Is it possible to rework this BGA socket? | 6 January, 1999

Hey All you Einsteins out there!!

I gotta' problem...('course you do Steve, or you wouldn't be bugging the TechNet now would you?) I had a phone call from a acquaintance of mine wanting to bring two prototype boards over to rework a BGA socket, (actually there's two on each board). No problem I said, bring em' on over. BOY O' BOY! Did I ever open my big yap this time! These sockets aren't like anything I've ever reworked before.
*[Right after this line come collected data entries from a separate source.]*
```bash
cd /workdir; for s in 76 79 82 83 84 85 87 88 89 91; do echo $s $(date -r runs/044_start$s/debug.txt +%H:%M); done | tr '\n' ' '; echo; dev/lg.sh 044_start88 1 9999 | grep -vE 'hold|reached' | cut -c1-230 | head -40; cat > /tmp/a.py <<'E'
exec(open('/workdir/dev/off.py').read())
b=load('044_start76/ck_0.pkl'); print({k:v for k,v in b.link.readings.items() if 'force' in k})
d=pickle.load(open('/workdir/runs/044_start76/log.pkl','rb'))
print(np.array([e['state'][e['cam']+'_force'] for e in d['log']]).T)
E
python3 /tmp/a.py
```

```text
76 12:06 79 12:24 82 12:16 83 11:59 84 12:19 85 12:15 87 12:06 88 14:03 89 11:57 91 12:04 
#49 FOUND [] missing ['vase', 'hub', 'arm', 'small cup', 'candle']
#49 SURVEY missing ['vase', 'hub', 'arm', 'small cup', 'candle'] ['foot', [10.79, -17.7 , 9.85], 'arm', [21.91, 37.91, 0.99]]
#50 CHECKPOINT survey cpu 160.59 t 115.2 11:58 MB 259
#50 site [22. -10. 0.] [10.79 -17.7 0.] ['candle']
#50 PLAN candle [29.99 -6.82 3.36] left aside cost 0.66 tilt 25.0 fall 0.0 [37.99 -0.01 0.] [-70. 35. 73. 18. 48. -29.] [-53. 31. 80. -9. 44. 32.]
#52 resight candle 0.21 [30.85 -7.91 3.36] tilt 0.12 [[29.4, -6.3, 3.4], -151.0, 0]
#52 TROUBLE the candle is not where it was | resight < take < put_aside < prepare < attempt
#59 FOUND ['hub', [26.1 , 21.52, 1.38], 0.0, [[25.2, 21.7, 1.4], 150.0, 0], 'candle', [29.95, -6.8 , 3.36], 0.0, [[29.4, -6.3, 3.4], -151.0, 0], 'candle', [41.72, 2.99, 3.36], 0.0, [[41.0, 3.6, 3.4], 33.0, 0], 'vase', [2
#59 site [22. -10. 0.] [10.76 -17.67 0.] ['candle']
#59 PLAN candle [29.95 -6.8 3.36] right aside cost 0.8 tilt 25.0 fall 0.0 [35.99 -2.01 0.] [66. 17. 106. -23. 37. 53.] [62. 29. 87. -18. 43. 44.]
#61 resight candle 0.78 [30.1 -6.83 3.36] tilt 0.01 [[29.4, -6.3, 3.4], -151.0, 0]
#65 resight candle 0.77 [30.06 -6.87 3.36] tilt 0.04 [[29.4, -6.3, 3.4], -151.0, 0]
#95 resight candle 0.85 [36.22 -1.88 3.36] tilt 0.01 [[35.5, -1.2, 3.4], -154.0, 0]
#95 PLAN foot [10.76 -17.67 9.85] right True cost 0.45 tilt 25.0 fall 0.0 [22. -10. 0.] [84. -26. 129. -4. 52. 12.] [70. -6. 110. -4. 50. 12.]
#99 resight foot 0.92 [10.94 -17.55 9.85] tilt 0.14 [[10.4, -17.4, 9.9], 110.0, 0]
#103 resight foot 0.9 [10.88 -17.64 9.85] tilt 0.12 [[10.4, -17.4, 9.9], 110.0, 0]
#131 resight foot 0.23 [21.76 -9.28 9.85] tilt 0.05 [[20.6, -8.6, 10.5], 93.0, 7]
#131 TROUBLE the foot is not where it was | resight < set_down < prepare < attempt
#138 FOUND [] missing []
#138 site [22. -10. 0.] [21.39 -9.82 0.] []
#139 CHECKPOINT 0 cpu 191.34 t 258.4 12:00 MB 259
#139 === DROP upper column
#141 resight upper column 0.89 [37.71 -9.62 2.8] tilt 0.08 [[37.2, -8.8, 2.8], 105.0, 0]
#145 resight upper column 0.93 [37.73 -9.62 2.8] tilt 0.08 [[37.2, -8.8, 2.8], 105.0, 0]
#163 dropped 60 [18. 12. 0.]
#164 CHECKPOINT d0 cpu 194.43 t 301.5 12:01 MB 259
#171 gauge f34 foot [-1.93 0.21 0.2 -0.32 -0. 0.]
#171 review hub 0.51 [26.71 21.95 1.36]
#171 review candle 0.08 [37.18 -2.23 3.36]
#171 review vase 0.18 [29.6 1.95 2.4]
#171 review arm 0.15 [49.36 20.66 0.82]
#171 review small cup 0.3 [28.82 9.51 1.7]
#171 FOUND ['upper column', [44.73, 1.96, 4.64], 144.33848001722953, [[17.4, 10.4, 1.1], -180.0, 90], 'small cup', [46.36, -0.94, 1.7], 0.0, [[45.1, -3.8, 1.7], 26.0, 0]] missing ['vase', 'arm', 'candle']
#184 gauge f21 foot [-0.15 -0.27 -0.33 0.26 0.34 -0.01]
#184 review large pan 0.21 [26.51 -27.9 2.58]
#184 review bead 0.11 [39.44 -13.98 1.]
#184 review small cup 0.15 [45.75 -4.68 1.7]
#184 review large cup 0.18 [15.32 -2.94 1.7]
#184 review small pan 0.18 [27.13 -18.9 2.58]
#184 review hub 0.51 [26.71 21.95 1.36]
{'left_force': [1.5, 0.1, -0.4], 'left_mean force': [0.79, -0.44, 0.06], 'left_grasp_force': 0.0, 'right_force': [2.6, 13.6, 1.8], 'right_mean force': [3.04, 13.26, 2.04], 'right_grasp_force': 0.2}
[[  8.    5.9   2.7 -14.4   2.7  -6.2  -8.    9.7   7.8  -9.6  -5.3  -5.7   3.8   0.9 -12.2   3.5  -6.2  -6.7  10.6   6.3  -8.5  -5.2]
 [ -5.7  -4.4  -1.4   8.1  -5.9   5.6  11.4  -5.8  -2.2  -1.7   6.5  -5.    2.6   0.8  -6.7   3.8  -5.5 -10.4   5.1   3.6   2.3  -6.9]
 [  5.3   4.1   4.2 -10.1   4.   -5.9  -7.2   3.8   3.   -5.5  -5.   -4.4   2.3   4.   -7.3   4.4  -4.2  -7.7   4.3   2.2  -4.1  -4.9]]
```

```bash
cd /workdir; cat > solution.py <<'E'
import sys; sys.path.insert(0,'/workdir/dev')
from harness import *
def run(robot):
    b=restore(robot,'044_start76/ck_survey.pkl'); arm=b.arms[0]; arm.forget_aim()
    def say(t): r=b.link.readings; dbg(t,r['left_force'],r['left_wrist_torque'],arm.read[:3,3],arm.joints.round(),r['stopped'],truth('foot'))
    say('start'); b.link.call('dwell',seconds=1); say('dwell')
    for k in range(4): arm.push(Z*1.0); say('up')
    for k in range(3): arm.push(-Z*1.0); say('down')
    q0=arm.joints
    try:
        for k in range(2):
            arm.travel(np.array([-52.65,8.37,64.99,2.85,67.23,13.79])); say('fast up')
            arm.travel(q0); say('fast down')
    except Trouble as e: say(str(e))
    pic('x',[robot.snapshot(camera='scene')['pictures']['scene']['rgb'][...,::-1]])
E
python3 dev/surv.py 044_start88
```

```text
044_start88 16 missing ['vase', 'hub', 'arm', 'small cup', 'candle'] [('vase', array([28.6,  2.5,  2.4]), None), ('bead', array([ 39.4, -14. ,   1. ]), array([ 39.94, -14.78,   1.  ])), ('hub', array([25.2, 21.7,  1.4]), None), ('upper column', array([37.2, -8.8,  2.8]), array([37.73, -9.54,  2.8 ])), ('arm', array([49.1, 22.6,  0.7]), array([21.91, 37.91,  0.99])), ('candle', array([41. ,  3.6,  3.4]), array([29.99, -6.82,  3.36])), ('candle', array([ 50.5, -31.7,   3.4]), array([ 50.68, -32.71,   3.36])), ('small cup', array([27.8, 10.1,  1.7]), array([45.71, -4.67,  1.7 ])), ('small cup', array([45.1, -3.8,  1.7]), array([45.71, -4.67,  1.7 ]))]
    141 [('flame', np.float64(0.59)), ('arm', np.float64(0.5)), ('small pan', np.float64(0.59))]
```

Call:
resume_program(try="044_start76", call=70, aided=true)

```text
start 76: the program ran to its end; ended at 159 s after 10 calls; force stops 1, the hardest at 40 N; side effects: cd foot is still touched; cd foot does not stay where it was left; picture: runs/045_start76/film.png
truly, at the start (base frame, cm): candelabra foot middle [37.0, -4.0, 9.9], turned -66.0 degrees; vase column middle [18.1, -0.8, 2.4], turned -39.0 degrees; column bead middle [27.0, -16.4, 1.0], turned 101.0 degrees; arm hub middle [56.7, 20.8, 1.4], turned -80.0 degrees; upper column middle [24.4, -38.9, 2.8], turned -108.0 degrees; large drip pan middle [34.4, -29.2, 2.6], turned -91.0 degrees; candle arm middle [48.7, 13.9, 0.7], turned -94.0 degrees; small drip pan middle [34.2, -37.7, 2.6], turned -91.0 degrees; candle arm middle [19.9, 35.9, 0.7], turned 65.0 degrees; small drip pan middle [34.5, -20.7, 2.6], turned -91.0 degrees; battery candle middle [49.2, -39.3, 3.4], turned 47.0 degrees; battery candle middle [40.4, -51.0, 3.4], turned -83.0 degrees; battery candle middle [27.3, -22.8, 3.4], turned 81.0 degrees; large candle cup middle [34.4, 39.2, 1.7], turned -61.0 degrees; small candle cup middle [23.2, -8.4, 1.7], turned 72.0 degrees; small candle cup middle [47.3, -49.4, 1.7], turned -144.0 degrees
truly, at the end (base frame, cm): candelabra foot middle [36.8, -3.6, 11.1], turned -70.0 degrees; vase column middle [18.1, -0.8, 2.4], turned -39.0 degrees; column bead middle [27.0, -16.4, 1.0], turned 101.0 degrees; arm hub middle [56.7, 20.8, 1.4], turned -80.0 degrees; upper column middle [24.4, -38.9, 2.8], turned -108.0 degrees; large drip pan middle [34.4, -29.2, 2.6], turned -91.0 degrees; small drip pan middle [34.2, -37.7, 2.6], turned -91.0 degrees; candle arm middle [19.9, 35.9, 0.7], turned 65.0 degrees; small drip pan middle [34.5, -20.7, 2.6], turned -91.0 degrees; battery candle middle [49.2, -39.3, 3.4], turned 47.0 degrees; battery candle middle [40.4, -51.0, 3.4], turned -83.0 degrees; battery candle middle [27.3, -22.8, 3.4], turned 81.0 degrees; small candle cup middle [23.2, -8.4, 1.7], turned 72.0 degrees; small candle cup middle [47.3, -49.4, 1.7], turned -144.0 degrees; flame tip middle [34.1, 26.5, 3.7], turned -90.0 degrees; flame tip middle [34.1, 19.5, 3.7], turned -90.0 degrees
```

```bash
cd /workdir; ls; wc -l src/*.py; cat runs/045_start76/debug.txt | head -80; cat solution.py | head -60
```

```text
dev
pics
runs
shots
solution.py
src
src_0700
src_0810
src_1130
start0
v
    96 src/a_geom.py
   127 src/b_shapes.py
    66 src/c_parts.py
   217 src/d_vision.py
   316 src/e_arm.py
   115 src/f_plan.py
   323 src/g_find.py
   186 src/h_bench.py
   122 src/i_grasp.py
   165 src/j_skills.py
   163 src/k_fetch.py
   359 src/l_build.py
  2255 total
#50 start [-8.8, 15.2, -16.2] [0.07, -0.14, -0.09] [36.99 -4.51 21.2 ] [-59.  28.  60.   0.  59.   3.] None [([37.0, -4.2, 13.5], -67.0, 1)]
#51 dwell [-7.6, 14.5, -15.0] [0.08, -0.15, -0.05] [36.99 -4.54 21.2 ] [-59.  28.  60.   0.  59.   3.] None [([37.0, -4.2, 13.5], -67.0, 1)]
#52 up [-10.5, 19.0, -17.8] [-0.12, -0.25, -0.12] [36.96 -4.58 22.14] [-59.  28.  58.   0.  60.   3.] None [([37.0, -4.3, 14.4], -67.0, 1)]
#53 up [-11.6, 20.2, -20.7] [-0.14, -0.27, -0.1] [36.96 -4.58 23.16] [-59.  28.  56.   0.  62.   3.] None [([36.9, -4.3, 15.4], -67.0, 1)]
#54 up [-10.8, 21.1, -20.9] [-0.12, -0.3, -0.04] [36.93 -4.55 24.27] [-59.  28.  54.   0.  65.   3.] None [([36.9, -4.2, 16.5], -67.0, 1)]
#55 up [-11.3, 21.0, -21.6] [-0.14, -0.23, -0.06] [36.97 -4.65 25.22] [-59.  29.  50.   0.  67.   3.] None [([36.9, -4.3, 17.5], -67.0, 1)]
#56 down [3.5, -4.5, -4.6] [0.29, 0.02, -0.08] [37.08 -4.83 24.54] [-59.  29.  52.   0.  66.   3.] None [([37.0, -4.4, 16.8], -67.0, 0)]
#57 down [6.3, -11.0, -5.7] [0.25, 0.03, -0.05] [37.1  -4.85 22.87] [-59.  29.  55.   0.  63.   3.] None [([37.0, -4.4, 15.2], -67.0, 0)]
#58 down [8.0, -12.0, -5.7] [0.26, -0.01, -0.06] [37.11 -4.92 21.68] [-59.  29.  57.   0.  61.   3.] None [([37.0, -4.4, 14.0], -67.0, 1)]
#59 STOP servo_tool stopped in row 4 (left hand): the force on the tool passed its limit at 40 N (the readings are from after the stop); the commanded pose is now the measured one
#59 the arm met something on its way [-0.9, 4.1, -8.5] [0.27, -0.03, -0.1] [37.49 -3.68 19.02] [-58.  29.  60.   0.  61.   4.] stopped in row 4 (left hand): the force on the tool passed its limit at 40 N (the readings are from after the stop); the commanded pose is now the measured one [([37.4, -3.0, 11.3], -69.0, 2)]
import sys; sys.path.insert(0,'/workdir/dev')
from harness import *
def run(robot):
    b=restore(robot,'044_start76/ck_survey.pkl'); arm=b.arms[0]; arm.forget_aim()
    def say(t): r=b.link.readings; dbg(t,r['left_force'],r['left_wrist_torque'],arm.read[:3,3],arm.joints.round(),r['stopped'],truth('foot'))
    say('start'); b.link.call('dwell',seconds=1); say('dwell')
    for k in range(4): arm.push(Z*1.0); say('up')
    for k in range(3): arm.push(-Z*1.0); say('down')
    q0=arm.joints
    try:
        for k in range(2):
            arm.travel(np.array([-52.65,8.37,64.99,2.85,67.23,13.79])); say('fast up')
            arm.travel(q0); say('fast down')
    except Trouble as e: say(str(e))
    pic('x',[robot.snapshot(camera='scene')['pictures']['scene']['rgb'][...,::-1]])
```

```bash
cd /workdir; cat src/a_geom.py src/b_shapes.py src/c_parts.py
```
They're from a company called CTI, and they're called "Z-Lok" sockets, and they're surface mount. They've got this big beefy plastic housing that goes all the way down almost to the surface of the PCB, and has a little metal handle off to one side that actuates some little "arms" inside the socket that grab each ball on the BGA for good contact, but won't deform the balls so you can still use the BGA directly on a board after being in the socket if you wanted to.

The problem is that the socket has two locating pins on the bottom, which are used to accurately locate the socket (into holes drilled in the fab) when the board was first built.

There was a big time screw-up by either the fab vendor, the board lay-out person, or the dimensional drawing for the socket itself, but what has happened is that the BGA's contact pins are now soldered one row off! I'm being asked if I can pull this socket up, clip the plastic pins off, and put it back down on the board the way it's supposed to go...sounds like fun huh? This board is 12.5" X 18.5" and .065" thick...and the sockets are in the middle of the board.

I called back to CTI (They're in Indiana, but closed now) to talk with somebody there to find out how to rework one of these monsters...if it's possible.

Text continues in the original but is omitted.